Although the first thrill has passed, the path the newly elected U.S. president, Donald Trump, will follow in economy and foreign policy is still an object of interest in international spheres. The populist discourse that Trump has put forward during the election campaign, including him talking about terminating international economic agreements to which the U.S. is a party to get the economy back on its feet, and him keenly indicating protectionism, can put the U.S. economy under a serious "stagflation" risk in 2019 with increasing inflation and unemployment and, at the same time, in a heavy recession whirlpool, even if it brings growth to the economy in 2017 and 2018. It would thus be fitting to explain the reasoning behind this risk that will be awaiting the U.S. economy over the next two years.
Firstly, Trump's proposed solutions based on populism carry great risk in terms of increased production costs in the American economy.
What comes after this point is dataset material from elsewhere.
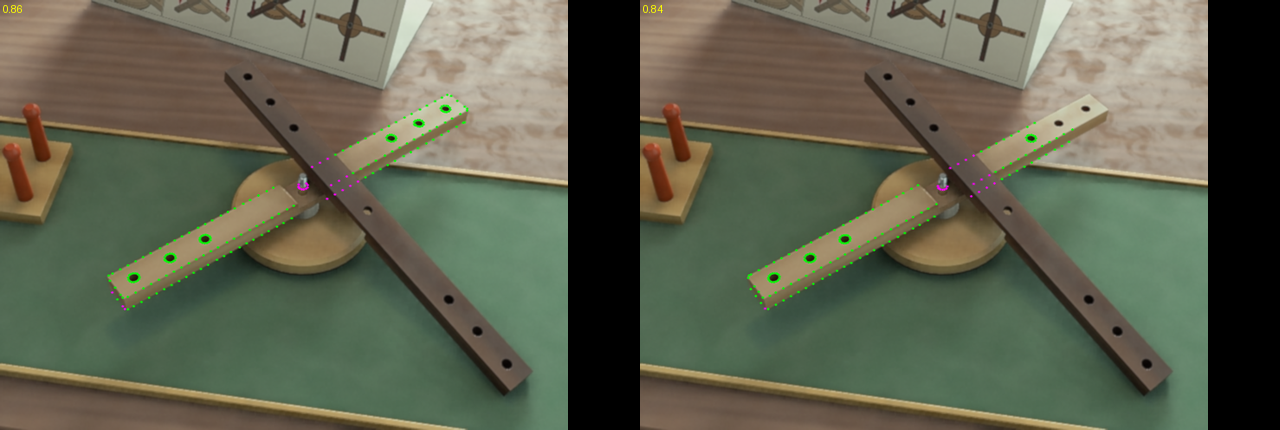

The additional 45 percent tax on Chinese goods and 35 percent on Mexican goods can be wrongly analyzed if only evaluated in terms of final goods. On a global scale, the world economy, especially American companies, run on supply chain management. The measures based on populism and protectionism that Trump is thinking of adopting for the U.S. manufacturing industry will impair the supply chain management of American companies and jump the production costs by decreasing the efficiency of the U.S. economy. Thus, the protectionist actions of Trump will come back as serious inflation risks for the US.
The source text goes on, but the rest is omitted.